News scoops spell disaster for intelligence.
It’s an idea I’ve read here and there in comments sections of blogs and forums, but now AJ Strata is wondering if a class-action law suit against the leaking press, by the American public which is left vulnerable through their folly, is not a doable idea.
Are we to expect every day for the foreseeable future political partisans (and let’s be honest here, that is what is motivating these ‘whistleblowers’ – they want democrats in power) will be slowly dismantling our protection mechanisms as they leak to the press?
AJ points out that articles like this point to no illegal “wrongdoing” by the government and therefore cannot be considered “whistleblowing.”
First off, this report makes no claims any of this is illegal or unwarranted. It is simply a data dump to our enemies and their leftwing apologists who want to extend civil rights to terrorists, even it if means the terrorists’ plans succeed in killing lots of Americans.
Read it all, including the update. AJ is considering all the ways Al Qaeda has been helped by these leaks, and all the ways we’ve been hurt. Let AJ know what you think about it.
As Ed Morrissey pointed out here, the goverment seems to have taken great pains to insure that everything they’ve done has been done within the bounds of the law, and with the consultation of members of congress.

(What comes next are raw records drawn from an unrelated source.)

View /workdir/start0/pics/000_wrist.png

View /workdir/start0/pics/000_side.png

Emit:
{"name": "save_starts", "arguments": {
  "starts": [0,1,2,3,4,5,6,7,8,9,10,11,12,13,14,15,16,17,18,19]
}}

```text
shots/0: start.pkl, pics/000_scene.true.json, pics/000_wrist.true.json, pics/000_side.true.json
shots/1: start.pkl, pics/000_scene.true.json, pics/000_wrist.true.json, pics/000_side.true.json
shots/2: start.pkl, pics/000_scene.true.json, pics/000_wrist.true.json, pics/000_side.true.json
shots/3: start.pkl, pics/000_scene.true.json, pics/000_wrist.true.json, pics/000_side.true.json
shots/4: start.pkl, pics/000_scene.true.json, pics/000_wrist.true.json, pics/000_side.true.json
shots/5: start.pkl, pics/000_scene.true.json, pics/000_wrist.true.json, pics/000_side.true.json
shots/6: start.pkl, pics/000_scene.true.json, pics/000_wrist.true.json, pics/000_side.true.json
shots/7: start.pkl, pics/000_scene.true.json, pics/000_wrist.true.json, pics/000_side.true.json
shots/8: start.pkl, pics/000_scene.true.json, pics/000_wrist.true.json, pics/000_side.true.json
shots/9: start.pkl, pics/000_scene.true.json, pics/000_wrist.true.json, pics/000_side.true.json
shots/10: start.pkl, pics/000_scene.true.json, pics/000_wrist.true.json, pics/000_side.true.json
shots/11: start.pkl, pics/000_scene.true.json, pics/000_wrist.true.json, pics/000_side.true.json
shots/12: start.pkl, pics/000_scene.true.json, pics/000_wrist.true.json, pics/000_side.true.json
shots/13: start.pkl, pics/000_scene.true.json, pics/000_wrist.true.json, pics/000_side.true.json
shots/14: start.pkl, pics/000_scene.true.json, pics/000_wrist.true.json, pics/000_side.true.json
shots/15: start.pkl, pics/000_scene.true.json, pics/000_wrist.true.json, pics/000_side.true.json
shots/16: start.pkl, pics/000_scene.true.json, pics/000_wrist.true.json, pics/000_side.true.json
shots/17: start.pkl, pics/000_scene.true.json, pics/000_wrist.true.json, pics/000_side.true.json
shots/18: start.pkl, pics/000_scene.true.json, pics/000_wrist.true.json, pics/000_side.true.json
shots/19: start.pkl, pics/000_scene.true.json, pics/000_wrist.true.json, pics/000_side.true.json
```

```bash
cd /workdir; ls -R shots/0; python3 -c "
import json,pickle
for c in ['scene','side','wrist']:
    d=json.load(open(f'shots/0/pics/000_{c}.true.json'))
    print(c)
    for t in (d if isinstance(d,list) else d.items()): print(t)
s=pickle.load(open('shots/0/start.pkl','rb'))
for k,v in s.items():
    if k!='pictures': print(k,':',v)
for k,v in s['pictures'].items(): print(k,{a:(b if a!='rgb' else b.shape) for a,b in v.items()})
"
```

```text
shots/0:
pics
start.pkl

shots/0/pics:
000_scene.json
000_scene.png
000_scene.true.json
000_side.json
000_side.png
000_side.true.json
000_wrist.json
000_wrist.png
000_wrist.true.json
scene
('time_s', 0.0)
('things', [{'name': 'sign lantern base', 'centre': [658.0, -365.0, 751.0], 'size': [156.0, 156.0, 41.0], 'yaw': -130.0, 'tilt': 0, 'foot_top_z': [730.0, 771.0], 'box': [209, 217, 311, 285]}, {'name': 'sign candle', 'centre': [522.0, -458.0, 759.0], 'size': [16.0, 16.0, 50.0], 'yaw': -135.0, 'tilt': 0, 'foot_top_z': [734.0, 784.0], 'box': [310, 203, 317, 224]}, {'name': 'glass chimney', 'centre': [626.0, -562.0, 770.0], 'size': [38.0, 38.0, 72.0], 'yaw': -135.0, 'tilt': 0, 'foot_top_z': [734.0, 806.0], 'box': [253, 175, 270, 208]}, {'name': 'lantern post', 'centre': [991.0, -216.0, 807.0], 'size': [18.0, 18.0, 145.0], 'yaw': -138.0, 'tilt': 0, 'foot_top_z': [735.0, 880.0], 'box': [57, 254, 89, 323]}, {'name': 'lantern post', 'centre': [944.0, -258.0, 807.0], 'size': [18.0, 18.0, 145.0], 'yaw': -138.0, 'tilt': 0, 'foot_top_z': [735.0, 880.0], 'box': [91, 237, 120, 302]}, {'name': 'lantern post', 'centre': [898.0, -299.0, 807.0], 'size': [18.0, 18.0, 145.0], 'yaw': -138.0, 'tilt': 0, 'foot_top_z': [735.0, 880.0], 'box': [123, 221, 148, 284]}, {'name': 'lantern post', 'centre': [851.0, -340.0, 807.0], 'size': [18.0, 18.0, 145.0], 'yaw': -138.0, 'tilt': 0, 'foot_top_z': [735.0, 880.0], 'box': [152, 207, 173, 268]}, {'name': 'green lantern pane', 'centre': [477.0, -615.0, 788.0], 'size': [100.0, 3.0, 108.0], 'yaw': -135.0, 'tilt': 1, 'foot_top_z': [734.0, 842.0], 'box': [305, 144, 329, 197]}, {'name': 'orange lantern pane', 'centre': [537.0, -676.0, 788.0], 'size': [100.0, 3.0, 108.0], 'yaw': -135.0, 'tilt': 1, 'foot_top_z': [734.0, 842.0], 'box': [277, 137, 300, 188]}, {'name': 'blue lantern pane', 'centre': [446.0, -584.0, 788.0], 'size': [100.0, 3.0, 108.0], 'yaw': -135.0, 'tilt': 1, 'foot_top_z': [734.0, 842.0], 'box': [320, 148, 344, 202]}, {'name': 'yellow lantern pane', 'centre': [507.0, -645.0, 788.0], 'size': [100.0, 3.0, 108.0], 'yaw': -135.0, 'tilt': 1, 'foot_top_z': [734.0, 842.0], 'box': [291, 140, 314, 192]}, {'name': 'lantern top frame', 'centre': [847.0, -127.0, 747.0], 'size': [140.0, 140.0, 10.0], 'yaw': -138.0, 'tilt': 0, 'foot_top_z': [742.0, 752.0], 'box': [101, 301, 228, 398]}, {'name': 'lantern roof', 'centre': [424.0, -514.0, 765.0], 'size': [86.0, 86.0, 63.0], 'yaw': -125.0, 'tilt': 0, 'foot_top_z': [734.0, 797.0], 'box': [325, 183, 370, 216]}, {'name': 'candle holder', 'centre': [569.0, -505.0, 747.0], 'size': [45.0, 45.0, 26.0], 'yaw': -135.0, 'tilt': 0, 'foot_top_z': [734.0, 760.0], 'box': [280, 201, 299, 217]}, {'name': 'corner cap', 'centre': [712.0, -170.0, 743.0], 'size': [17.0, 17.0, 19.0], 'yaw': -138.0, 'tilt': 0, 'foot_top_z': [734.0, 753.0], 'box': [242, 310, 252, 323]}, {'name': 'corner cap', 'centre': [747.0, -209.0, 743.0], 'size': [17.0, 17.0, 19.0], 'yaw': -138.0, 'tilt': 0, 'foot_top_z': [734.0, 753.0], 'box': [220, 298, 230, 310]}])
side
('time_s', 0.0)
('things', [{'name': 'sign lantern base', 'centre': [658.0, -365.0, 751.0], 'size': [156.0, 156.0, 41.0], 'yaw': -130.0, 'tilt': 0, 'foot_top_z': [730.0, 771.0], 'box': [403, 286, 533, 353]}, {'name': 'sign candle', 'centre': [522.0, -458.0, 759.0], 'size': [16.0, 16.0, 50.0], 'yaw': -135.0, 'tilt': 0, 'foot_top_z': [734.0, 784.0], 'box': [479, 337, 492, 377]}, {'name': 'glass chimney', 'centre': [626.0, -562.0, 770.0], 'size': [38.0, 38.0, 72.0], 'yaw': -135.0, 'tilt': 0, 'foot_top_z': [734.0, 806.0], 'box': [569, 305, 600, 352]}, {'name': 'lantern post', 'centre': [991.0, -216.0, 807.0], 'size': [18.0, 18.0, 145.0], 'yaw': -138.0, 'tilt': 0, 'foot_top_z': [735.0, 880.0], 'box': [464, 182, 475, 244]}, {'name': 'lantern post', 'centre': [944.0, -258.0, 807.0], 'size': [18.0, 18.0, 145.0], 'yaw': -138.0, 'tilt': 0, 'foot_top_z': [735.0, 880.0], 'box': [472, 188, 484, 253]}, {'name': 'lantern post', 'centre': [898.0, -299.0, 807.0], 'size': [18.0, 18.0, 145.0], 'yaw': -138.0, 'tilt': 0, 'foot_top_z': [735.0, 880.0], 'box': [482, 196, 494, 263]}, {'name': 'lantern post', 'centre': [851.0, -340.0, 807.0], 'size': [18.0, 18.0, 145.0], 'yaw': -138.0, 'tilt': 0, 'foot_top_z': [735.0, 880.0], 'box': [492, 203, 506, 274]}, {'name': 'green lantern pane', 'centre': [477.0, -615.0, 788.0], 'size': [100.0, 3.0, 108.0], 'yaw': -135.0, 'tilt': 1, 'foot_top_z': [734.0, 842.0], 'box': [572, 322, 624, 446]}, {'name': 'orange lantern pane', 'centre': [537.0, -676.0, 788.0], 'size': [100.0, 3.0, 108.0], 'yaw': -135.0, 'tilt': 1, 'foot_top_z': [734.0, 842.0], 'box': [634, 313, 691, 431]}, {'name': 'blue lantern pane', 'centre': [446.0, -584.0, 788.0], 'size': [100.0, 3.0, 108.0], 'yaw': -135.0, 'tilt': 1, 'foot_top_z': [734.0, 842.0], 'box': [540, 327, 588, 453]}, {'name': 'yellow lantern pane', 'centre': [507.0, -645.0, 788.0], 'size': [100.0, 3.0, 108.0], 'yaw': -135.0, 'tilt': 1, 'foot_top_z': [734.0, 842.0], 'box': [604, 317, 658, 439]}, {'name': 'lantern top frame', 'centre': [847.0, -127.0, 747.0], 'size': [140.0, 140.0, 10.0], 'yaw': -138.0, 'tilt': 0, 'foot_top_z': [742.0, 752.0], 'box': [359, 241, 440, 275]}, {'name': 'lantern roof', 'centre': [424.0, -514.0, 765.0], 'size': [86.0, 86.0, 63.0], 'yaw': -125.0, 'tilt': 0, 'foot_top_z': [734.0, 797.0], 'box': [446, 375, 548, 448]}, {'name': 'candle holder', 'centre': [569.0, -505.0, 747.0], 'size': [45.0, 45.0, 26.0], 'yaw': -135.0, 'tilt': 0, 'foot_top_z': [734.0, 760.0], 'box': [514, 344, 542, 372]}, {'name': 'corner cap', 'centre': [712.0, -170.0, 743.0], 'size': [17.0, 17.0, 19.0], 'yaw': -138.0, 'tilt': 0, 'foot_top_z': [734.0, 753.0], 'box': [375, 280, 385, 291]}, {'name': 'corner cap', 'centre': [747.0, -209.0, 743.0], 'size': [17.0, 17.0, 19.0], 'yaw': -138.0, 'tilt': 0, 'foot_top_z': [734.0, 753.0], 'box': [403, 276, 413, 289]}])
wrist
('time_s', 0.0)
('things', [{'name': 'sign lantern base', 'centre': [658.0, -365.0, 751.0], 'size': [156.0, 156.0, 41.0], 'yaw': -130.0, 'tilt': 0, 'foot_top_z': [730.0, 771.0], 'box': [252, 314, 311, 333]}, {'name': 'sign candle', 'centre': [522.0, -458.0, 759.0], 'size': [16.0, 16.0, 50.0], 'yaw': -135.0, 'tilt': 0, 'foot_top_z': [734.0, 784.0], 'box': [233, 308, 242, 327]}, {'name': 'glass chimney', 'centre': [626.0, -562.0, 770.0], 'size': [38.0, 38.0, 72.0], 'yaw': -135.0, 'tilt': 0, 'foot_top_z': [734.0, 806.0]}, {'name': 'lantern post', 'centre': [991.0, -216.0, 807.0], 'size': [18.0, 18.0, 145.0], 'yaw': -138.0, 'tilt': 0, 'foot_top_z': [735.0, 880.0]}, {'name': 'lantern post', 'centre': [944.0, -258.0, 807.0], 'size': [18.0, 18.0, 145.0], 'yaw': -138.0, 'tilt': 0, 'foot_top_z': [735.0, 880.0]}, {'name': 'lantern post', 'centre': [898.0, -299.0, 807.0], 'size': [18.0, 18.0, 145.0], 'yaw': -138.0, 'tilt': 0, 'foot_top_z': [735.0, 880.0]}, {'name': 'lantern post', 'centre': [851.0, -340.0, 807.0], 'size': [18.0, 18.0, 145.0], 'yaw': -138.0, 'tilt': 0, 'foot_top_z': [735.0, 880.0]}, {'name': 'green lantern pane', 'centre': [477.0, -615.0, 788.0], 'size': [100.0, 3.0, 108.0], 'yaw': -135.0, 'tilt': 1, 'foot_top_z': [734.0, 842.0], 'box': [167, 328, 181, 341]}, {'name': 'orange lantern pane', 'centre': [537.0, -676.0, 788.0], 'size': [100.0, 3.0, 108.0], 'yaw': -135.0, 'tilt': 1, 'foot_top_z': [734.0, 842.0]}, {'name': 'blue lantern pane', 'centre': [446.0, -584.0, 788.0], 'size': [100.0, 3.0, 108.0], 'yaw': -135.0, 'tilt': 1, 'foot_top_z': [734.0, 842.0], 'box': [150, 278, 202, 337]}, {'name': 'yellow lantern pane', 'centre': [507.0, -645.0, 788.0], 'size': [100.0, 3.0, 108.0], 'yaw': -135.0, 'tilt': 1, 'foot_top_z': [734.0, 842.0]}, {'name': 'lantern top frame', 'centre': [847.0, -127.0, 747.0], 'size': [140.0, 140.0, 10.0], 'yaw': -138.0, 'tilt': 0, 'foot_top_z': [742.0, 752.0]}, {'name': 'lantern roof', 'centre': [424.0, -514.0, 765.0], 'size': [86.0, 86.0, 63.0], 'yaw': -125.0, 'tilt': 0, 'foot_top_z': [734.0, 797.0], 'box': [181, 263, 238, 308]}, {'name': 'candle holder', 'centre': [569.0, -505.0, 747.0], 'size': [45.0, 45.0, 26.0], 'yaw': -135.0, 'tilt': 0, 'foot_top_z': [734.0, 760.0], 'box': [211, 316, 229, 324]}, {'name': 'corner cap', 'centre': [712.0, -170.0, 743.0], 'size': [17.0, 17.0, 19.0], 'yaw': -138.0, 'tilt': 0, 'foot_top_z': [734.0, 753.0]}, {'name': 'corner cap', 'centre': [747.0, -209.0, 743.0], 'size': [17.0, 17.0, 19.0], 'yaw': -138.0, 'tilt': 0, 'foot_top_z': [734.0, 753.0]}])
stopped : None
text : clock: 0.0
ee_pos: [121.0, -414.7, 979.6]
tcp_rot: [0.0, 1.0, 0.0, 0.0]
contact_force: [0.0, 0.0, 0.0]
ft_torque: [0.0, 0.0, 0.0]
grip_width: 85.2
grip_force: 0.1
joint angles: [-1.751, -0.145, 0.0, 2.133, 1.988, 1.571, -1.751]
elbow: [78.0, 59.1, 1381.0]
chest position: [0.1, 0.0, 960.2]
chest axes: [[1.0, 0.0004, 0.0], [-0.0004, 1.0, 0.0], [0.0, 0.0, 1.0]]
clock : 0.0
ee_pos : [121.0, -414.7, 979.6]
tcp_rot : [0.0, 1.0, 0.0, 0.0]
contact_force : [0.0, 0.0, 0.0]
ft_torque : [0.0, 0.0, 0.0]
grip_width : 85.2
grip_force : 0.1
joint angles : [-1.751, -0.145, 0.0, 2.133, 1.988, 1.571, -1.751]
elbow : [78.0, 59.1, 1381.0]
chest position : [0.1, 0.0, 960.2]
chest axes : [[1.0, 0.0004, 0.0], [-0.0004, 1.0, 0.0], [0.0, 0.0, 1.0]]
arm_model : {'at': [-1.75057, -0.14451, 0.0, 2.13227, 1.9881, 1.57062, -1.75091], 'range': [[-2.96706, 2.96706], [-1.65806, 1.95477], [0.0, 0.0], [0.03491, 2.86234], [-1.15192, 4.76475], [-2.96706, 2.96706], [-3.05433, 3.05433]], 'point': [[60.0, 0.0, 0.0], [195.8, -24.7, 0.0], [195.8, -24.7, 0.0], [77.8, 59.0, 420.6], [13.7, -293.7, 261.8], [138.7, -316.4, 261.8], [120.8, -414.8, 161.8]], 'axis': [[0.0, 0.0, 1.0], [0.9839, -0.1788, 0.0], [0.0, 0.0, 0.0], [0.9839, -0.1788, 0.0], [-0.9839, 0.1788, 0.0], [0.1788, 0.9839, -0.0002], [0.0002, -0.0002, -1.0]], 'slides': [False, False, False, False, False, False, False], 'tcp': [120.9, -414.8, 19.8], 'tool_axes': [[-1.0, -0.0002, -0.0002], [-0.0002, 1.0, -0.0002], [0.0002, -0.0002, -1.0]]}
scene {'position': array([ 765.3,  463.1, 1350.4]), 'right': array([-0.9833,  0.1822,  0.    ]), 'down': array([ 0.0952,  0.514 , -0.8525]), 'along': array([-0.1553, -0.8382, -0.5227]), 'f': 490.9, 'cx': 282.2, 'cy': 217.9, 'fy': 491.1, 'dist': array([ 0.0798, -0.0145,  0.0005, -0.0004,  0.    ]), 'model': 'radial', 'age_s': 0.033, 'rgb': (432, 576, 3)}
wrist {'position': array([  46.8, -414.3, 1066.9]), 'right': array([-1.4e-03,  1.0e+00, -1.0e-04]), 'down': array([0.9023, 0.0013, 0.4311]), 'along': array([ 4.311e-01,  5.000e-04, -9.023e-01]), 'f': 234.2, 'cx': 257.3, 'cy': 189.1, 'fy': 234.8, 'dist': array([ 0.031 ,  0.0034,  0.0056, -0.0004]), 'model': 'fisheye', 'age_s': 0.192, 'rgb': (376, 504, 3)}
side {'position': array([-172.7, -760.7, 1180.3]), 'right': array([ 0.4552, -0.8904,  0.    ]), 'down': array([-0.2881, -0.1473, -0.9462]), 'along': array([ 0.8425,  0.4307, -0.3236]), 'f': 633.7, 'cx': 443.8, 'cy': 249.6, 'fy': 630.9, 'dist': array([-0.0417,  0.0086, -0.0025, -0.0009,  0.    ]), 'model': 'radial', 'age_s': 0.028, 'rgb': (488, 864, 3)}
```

Others writing – very thoughtfully – about the press and what is both within the NY Times (which more and more is coming to resemble a teeming snakepit lashing out without regard even for its own safety) and alive within the fourth estate itself: bitterness, paranoia and recklessness:
Kobayashi Maru, who notes that free speech does not mean one is guaranteed an audience and who also writes:
Which leads to two concerns I have about the First Amendment – neither of which I worry about in the least under this president. I am concerned that Hillary Clinton or some other similarly Nixonian personality on the ropes will get so frustrated at a sustained onslaught of criticism from all directions that they ham-handedly attempt to shut down the blogosphere or, (as the UN has already attempted to do), put control of the Internet into the hands of the devil’s band of rogues, fools and despots that seem to run everything else over there. Since the Democrats are – of their own making – the ones on the ropes at the moment, my primary concern is there. Should the tables turn, that concern would shift. I don’t see it anytime soon.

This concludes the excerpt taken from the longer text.